Du coup aux States comme en France la musique se consomme collectivement au sein des structures parce que la spécificité des travaux de Cohen par la personnalisation avancée est impossible dans la plus part des institutions. J' ai personnellement la chance de la voir être pratiquée mais trop peu, faute de temps, d' argent, de personnel.

"Alive Inside" est d'une grande richesse parce qu'il dépasse aussi le simple sujet de la musicothérapie. Par un petit rappel glissé au beau milieu du docu Rossato-Bennett démontre que bien avant les progrès scientifiques les peuples connaissaient déjà les qualités thérapeutique de la musique. Certains guérisseurs dans la tradition africaine étaient des musiciens et utilisaient leur instrument comme d' autres leur grigri. Une nouvelle fois on se retrouve face au lavage de cerveau culturel de l' occident que j' avais abordé il y a longtemps au sujet de Debussy et du gamelan javanais. La partie abordant la relation étroite entre tout être humain et la musique depuis la nuit des temps et leur naissance est l'une des clés du documentaire. La musique est un phénomène physique avec des conséquences sur nos petites cervelles et nos corps. L' aspect tribale est une notion importante. Mais je doute fort qu' au pays de la "chanson", là où la musique est prise en otage par les poètes de tout poil, on se rende bien compte des effets de tout son. De toute sorte de musique. Faute de temps je n'ai abordé que la technique consistant à retrouver la musique de leur jeunesse. Il y a aussi bien d' autres manières, parfois mélangées, pour aider les personnes atteintes. Un jour je vous parlerai des fantastique découverte faites très récemment au sujet des effets des ultra sons sur nos petites cervelles et certains genre comme l' ambient. On arrive déjà à alléger la douleur engendrée par des soins en faisant appel à la musique ambient mêlée à des techniques provenant des dj tel que la manipulation des Bpm.

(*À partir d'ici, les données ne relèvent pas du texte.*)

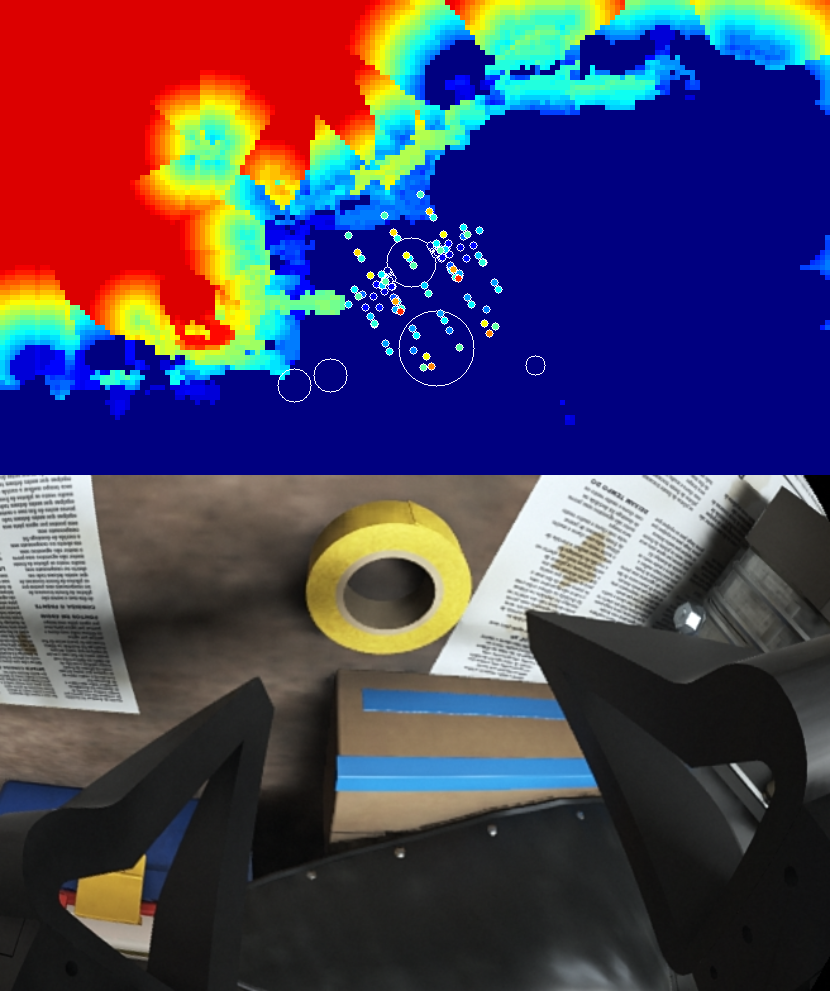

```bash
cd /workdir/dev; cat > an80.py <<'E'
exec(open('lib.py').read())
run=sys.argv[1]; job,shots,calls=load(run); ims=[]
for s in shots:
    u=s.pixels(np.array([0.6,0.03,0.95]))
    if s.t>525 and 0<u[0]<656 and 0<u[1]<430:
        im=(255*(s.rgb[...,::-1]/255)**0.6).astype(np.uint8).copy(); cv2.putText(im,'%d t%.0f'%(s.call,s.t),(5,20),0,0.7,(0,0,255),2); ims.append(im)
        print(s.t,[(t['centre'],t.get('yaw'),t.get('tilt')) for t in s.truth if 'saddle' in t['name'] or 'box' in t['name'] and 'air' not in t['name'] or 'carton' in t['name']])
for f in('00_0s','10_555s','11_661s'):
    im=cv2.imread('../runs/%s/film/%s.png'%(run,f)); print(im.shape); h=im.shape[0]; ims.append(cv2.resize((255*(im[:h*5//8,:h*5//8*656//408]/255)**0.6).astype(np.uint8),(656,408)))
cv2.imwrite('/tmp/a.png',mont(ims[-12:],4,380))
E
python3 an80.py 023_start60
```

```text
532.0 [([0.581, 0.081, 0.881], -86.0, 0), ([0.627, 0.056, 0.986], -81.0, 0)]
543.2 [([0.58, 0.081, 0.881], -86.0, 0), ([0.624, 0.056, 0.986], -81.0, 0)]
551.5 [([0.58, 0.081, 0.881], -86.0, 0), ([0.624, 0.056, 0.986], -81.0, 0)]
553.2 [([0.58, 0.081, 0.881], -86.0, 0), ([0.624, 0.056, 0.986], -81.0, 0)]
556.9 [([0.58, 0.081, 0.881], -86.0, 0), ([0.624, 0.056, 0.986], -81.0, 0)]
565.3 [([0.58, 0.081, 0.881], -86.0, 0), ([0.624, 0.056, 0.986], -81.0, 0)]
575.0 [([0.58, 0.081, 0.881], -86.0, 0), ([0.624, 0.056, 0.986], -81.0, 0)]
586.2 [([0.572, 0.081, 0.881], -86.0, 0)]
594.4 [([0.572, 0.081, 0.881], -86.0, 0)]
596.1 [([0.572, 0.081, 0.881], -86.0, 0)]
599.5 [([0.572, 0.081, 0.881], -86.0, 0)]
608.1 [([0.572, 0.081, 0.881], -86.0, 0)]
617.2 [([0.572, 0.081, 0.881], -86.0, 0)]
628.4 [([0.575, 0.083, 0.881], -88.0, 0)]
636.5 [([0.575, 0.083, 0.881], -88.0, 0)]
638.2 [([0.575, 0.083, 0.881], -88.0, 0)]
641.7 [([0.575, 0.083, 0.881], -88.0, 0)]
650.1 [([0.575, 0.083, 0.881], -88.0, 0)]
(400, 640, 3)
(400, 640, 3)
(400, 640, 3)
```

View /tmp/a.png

Ce documentaire nous montre que nous en sommes qu' aux balbutiements et que la musique est amené à jouer de plus en plus un grand role dans la prise en charge des patients atteints. Un rôle encore trop sous-estimé. Parfois par le personnel soignant, souvent par les institutions sauf dans des objectifs d' image de marque, mais aussi et peut être le plus gènant, par les amoureux de cet art et les musiciens qui ont un très grand rôle à jouer.